Be very careful with “cocky funny” in text, remember you are not there smiling & kinoing her, thus letting her know it’s only a tease! It should be jumping out of the text.
Notice how she answers her texts, is it long and elaborate, keep at it. If it seems like the texts are not hitting the right spot with her, there are long time lapses or short answers, move swiftly over to phone before a negative “no” ladder is built up. Also note, for foreign girls sometimes it’s easier for them than talking over the phone, coz they have the text right there in front of them, but sometimes, if they don’t “get it” it’s better to talk, need to gauge that on a case by case basis.
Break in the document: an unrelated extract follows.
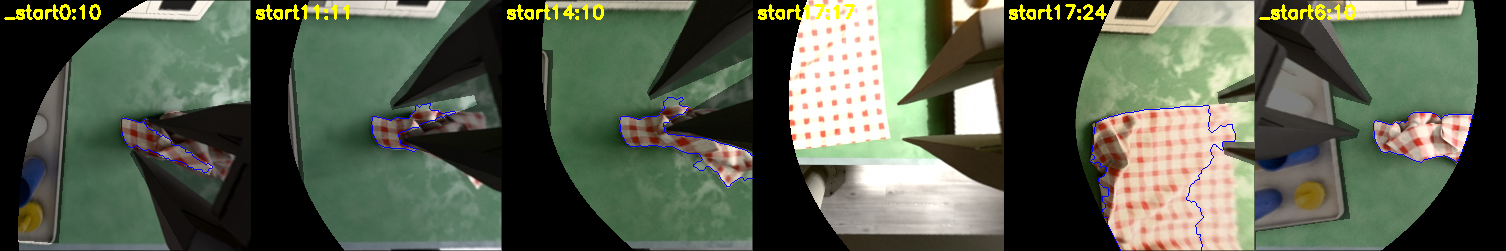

It’s good to mirror the style of your correspondent. If she’s brief, be brief. If she’s chatty be chatty. But always stay one energy level above her. If she doesn’t ever use smiley’s or lol’s don’t use them. Use punctuation and “haha”!!!! If she never “x”s you only “x” when she’s been good. Choose a word she uses in her text and use it back, pick up on subtle writing styles, notice, does she use punctuations at all, is there a gap between one sentence and another or does she write like this,without any gaps at all.
Our goal is to establish the concept that “we are alike”. In fact using “we” is very powerful. Whenever we can, it’s good to use “we” instead of “you and I”. It establishes a connection in a very powerful and subtle way. “when can we get together?” says something very different to “when are you free?” it assumes that we both are participating in mutual process of “getting together”. She’s not being “asked out”.
Think of it this way, before you send a text try to put yourself in her shoes and look at your text and say is that funny? is this different? is this crazy? is this someone I definitely think can brighten up my life? if it’s a yes to any of those, send, if it’s lame don’t do it. This is an art form and being lazy with texts will get you nowhere.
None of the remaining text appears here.